If I want him to stop the nonsense, I have to go along with this conversation. He’s not going to let it go until he’s satisfied. He was right about one thing. He’s in a weird place.

“I thought your special place wasn’t used for hookups,” I say, regretting the raging tone that I use to deliver the line.

“I’m still an ass-virgin.” He grins.

“Can we go to my apartment now? Or are you planning to wait until someone hands you a microphone?”

“You haven’t answered my question,” he says. “Do you accept yourself?”

“I do.”

“You need to confront her,” he claims, but his voice is low. Without prompting him, he follows me toward the building. “It’s hard, but you have to do it.”

“If not, I won’t be able to take you on a date?” I ask as we step into the elevator.

He touches my hand lightly. It might be a caress, but it feels like a long stroke that makes my entire body come to full alert.

“We’re better as friends,” he says, and those words are a knockout punch to my heart.

“Way to put a guy down before trying.” I try to shake the low blow.

“My life is summed into one minute at a time. One day at a time. One step at a time. I can’t think about what’ll happen in two years while I’m fighting to stay clean today,” he says, his eyes fixated on the floor of the elevator.

“It’s okay. I’ll be here for you. Every moment, you’ll have me, as your friend. Maybe after the sun and the moon chase each other for an eternity, you’ll be ready for that date.”

He glances at me, and that somber face transforms the entire elevator when the corners of his mouth finally tilt upward into a smile. “You’re so corny, Killion.”

“You like me that way.”

He runs a hand through his hair. “I’m still not sure if I like you.”

“Your mouth says no, but your eyes say a lot more.”

He kisses me on the forehead as the elevator doors open. “We might never be together again, but you’ll always be one of my favorite people.”

Am I supposed to be content with the little he offers?

Maybe, if it means I’ll be by his side. I’ll be one of his favorite people while he will always be the most important person in my life.

 

 

Chapter Twenty-Three

 

 

Zeke

 

 

It’s been a long time since I’ve felt this calm, even when I’m a pretty fucking mess inside. This moment with Ethan reminds me of those lazy first hours in the morning when we woke up tangled together in bed.

Being with Ethan without thinking about the rest is easy. Once the rest of the world slips through the holes of the bubble we lived in a long time ago, reality hits. We flitted in and out of each other’s lives for so long. When we were together, we hurt each other, even when the other didn’t mean to do it.
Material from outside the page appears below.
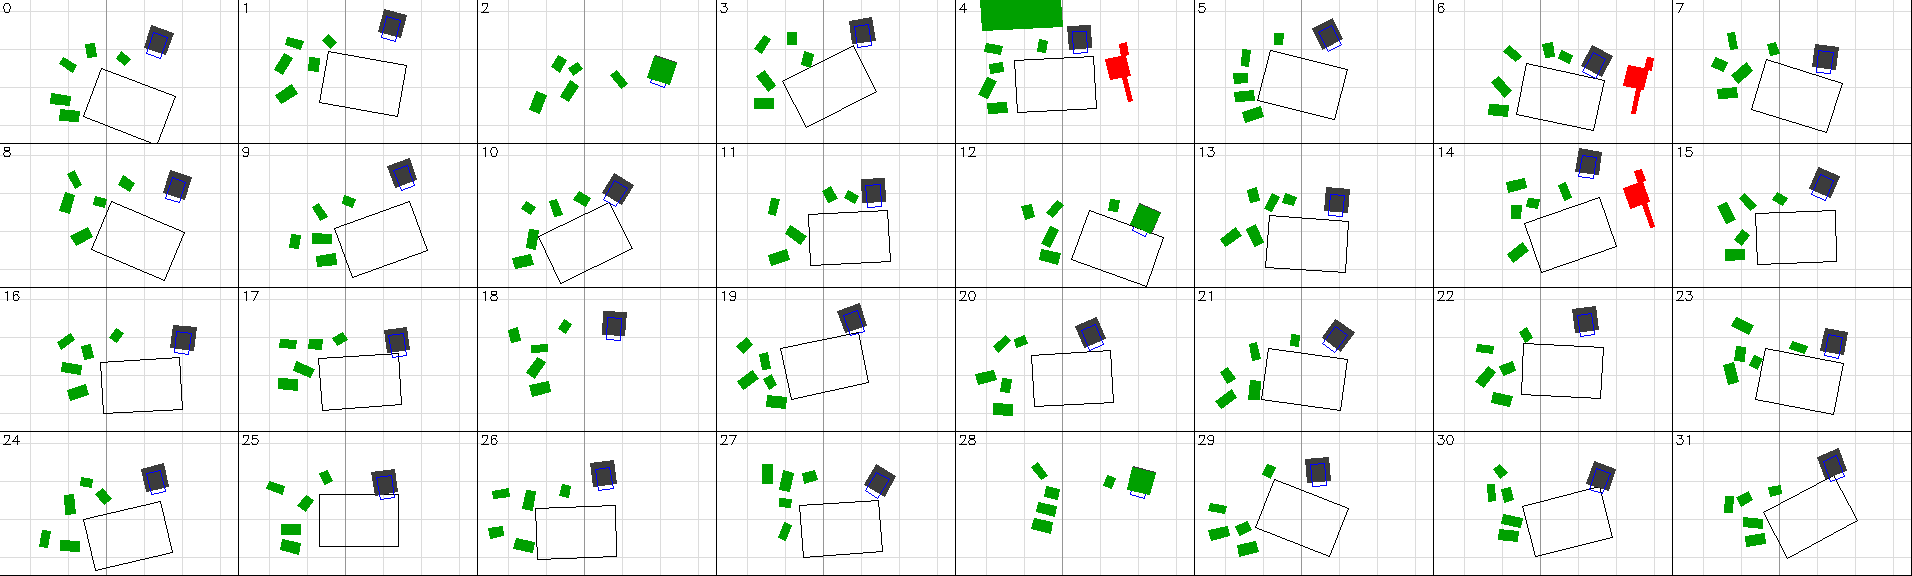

As I learn more and more about his fears, I understand that I was creating havoc in his mind every time I pushed him to come out. It wasn’t intentional. I wish we hadn’t been so young and that we could’ve talked about our internal pain.

I was truthful when I said that maybe we’ll never be together, but he’ll always be one of my favorite people. It’s okay to want to give up your life for someone else even if you don’t love them anymore, isn’t it?